9. He has faulted the trial magistrate for convicting him on insufficient evidence and for meting out an excessive sentence. The prosecution has submitted that from the evidence on record, all the ingredients of the offence as provided under section 313 of the Penal Code have been satisfied as there is evidence that the complainant testified that she knew the appellant quite well and therefore he had been positively identified. The false promise to give the complainant’s daughter a job was proved from the account of the complainant and corroborated by the evidence of Pw1 and Pw2. The sums of money received by the Appellant was proved by the account of the complainant and corroborated by the evidence of Pw1, 2 and 4.
10. From the evidence on record as led by all the witnesses, the exhibits tendered, there is no indication that the appellant controverts the same. The complainant had given her account of how she knew the appellant and because no evidence was given to challenge it, it is probably true. The complainant had positively identified the appellant as the perpetrator; the exhibits by the Pw4 had identified what was used to transmit the monies through phones and M-pesa statements and the account of Pw2 and Pw3 are in sync with the fact that indeed the appellant received money from the complainant, I find that there is ample evidence to support the conviction recorded against the appellant.
11. In R. vs. Turnbull & Others [1973] 3 AllER 549,it was held that:
"...The Judge should direct the jury to examine closely the circumstances in which the identification by each witness came to be made. How long did the witness have with the accused under observation" At what distance: In what light: Was the observation impeded in any way" Had the witness ever seen the accused before" How often" If only occasionally, had he any special reason for remembering the accused" How long elapsed between the original observation and the subsequent identification to the police" Was there any material discrepancy between the description of the accused given to the police by the witness when first seen by them and his actual appearance"
12. In line with the above case, not having seen the witnesses testify, I am satisfied with the finding of the trial court and the conviction was quite safe because when I look at the proceedings, the complainant seems truthful in her account of what the appellant did, so is the evidence of Pw1, Pw2 and Pw4 believable. Therefore the charge of obtaining money by false presences was proved beyond reasonable doubt.

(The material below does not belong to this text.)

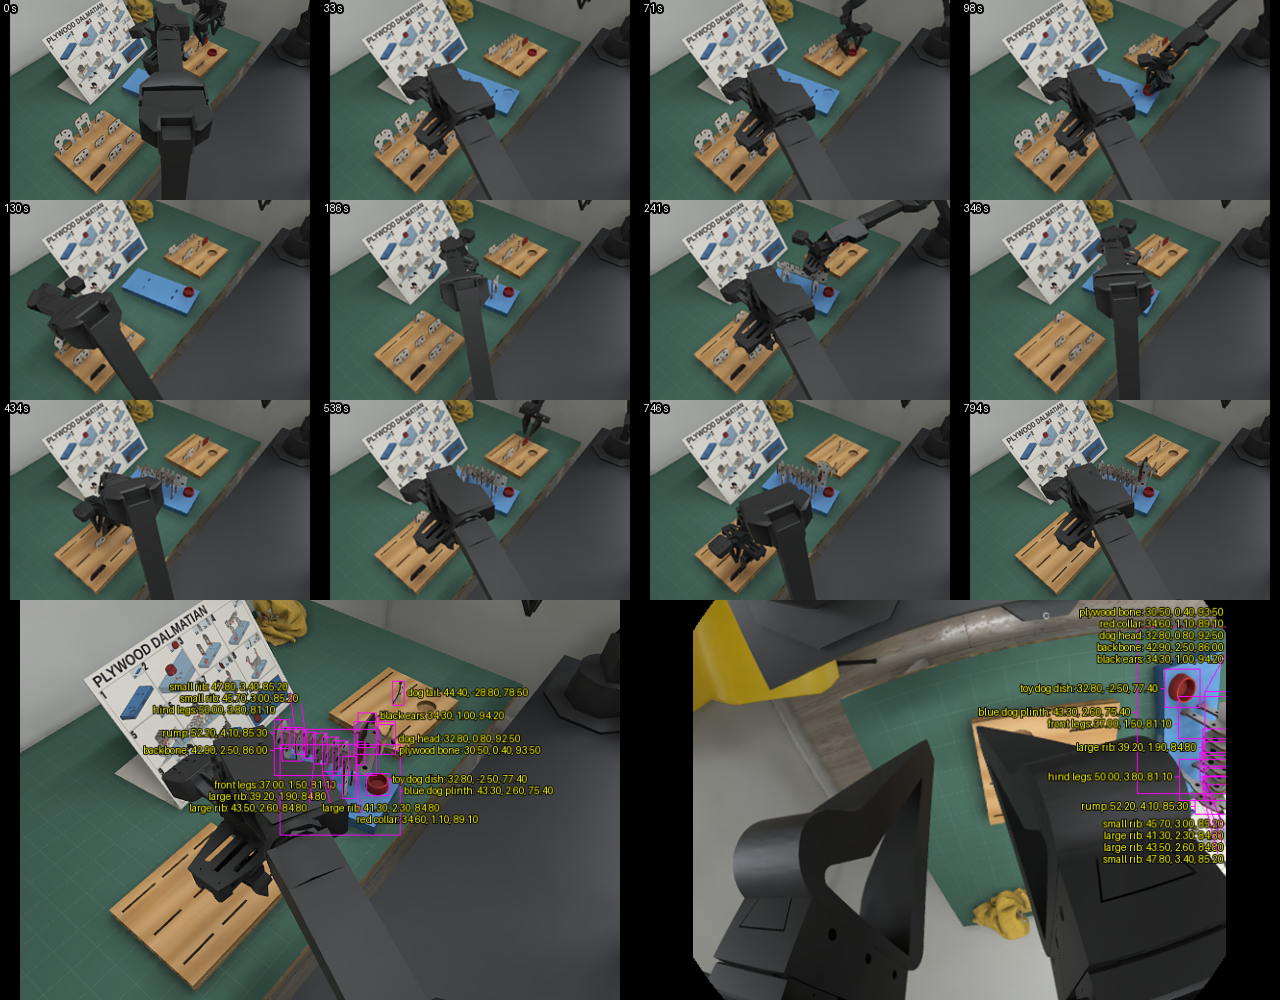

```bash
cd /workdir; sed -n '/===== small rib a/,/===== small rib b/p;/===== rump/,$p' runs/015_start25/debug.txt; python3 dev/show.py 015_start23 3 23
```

13. The appellant has faulted the trial court for imposing a sentence that according to him was manifestly excessive. In this regard, the law provides that the maximum sentence provided for in respect of the offence of obtaining money by false presences is 3 years imprisonment. I have considered the mitigation of the appellant that he presented to the trial court. On the other hand I have taken into account that the appellant defrauded the complainant, took advantage of every opportunity to deceive them and this was rightly pointed out by the trial magistrate. After taking into account all the circumstances of this case and in the light of the statutory penal provisions, I find that the sentence imposed was merited.
14. This is a first appeal. As a first appeal court, according to Okeno v. R. (1972) EA 32, I am required to scrutinize the evidence upon which the conviction was based. I have done so as herein above analyzed and I find that the appellant was convicted on sound evidence. I therefore affirm both the conviction and the sentence by the trial court.
15. The upshot of the foregoing is that the appellant’s appeal lacks merit and is hereby dismissed in its entirety.
It is so ordered.
Date and Delivered at Machakos this 30th day of April, 2019.